7 Eylül 2011 Çarşamba

Hastalıklı Bir Film; Natural Born Killers

Film eleştirisi yapmak gibi bir amacım olmadı ama bu film için istisnai olarak kısa bir film eleştirisi yapacağım. Film hakkında bilgi içerdiği için filmi izlemeyenlerin yazıyı okurken bu hususu göz önünde bulundurmaları gerekir.

Filmin yönetmenliğini Oliver Stone yapmış; öyküsünü ise Quentin Tarantino yazmış. Film iki seri katilin hikayesini işlerken, olayların arkaplanına iniyor sonuçta toplumsal eleştiri ve medya eleştirisi yaparak filmi nihayetlendiriyor. Malory, babası tarfından taciz edilen hatta birlikte olmaya zorlanan bir kızdır. Annesi bu duruma sessiz kalmaktadır. Bir gün eve gelen kasap Mickey'le birlikte evden kaçar. Yalnız filmin bu kısmı sanki bir komedi filmiymiş gibi bu durum kahkaha efektleriyle lanse edilmiş. Filmin bu kısmında oyunculuklarda abartılı. Yönetmen bir mesaj vermek istemiş ama çözemedim. Sonraki aşamada Mickey hapisaneye düşmüş görülüyor. Film burada siyah beyaz çekilmiş. Çalışma esnasında gelen hortumla beraber kaçan Mickey, Malory ile buluşur. Sonra Malory'nin babasını ve bütün olanlara göz yuman annesini öldürürler. İkili daha sonra bir köprü üzerinde yüzüklerini takıp, evlenirler.

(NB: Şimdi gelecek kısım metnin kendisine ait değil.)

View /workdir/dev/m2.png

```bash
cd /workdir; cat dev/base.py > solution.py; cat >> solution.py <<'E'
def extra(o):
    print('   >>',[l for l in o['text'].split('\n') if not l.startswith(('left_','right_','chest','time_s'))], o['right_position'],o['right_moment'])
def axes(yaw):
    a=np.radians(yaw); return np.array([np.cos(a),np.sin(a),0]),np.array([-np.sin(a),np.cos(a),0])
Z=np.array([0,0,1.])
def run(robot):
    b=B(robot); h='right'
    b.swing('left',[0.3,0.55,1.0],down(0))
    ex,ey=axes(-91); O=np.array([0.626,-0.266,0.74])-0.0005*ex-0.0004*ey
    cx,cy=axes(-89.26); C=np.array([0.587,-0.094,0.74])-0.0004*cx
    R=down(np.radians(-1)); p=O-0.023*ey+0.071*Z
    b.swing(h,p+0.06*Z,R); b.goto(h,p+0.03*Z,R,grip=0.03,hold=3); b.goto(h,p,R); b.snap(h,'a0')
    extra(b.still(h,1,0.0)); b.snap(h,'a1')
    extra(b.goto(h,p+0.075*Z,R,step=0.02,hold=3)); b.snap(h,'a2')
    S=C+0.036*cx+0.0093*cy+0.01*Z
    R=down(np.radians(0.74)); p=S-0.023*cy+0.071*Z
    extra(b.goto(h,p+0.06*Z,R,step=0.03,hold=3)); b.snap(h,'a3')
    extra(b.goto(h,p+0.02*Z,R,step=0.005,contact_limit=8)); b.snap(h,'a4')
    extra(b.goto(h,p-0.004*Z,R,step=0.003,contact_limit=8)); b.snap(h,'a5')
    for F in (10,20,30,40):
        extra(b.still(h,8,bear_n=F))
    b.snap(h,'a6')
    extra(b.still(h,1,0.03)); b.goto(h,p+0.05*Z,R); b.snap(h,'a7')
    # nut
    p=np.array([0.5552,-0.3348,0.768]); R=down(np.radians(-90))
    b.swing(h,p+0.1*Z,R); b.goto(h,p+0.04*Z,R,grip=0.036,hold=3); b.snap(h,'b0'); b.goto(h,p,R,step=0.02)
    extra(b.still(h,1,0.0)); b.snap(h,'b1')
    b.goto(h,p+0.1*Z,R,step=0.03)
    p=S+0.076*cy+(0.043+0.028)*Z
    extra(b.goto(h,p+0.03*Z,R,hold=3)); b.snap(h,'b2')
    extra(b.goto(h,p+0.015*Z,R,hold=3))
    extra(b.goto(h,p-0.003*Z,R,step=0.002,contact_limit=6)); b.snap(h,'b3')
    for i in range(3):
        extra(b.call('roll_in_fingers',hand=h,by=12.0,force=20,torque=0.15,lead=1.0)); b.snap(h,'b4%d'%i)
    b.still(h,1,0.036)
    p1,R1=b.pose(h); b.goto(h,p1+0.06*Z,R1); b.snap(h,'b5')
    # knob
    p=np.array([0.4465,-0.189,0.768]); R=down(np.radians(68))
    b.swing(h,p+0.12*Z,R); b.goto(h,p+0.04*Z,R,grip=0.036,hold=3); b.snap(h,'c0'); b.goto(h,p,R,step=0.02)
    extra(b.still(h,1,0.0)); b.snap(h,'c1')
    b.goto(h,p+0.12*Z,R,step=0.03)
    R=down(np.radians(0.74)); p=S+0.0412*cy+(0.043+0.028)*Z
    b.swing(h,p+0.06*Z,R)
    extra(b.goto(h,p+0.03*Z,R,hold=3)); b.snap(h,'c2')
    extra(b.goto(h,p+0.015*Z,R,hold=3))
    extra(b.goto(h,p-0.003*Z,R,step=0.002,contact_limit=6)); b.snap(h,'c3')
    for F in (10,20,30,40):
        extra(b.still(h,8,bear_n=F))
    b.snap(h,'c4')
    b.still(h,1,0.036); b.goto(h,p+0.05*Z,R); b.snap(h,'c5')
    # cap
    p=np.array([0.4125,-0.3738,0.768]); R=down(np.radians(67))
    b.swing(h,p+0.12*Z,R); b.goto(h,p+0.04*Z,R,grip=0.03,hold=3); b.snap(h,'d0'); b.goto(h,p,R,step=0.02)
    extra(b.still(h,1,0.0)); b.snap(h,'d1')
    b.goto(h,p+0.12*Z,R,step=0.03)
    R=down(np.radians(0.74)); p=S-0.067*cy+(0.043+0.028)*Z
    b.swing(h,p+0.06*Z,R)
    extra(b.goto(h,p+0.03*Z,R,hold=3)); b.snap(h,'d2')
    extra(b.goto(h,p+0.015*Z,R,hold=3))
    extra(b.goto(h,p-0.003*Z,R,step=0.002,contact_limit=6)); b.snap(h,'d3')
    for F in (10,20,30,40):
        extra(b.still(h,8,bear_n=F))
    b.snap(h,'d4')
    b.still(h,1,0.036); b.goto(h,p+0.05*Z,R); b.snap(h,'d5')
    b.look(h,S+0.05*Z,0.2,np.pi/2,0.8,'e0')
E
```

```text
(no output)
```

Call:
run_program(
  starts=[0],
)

Bu arada işledikleri cinayetlerle televizyonun ilgisini çekip; American Maniacs isimli programa konu olurlar. İkili bir otele yerleşirler, televizyonda Scarface oynamaktadır. Al Pacino bir müddet görünür. Mickey, Scarface'i anlamsız bulur ve Hollywood'un öpüşmeye inanması gerektiğini söyler. Bu arada pencereden manzara yerine birbiriyle alakasız sahneler geçmektedir. Burada; koşan bir at, cephede askerler, Stalin, korkmuş bir kadın, ölü askerler, Hitler, bir kurt, bir çocuk, ağaç kesen işçiler, duman ve açan bir bitki gibi imgeler görülür. Bu arada televizyonda şiddet dolu sahneler gösterilmeye devam etmektedir.
Sonrasında ikilinin yolu bir şaman ile kesişir, şaman onlarda ki tüm kötülüğü görmesine rağmen onlara yardım eder fakat Mickey kabusundan uyandığında şamanı öldürecektir. Sonrasında şamanın yılanları tarafından ısırılan ikili, bir eczaneye girer. Polis eczane çıkışında ikiliyi yakalar. Filmin ilk yarısı diyebileceğimiz kısım burada noktalanır.
Bu aşamadan sonra Dedektif Jack Scagnetti ve Hapishane müdürü görüntülenir. Jack yakaladığı iki suçluyu görmek için hapishanededir. Aynı anda Wayne Gale isimli tv programcısı American Maniacs isimli tv programına röportaj almak için Mickey'i ikna etmeye çalışmaktadır. Tv programının etkisi dikkat çekicidir çünkü bu ikiliye sempati besleyen büyük bir kitle doğurmuştur. Bu kitle "öldür beni Mickey" diye tezahürat yapabilmektedir. hapishaneden canlı yayınlanan Tv Show'u arada alınan Coca Cola reklamları ile medyanın gayesini hatırlatmaktadır.
Canlı yayın sırasında Mickey'in söyledikleri tam anlamıyla hastalıklı bir ruhun yansımasıdır. Cinayetin doğada var olduğu kendisinin de bunu yaptığı, kendisinin kaderin bir elçisi olduğunu düşünmesi, cinayetin ise saflık olduğunu ve bunu doğuştan taşığını belirtmesi hastalıklı bir ruhun belirtileridir. Wayne Gale, canlı yayın sırasında sıkıştırdığı Mickey'e yayın arasında sarılmasıyla herşeyin bir tiyatro olduğunu sözler önüne sermiştir.
Mickey'in sözleri hapishanede bir isyan çıkarır. Bu arada filmin örtük mesajıyla karşılaşırız. İsyanın en ateşli sahnelerinde arka planda Nusrat Fateh Ali Khan'ın "Allah, Mohammed Char Yaar" isimli şarkısı çalmaktadır. Burada yönetmenin sinsi amacı ortaya çıkmaktadır. Konuyla ve filmle hiç bir ilgisi olmayan bir şarkı kargaşanın ortasına bırakılmıştır. Tabii burada iyi niyet aramak hata olur. İşte böyle bilinç altlarına adamlar neleri dolduruyorlar.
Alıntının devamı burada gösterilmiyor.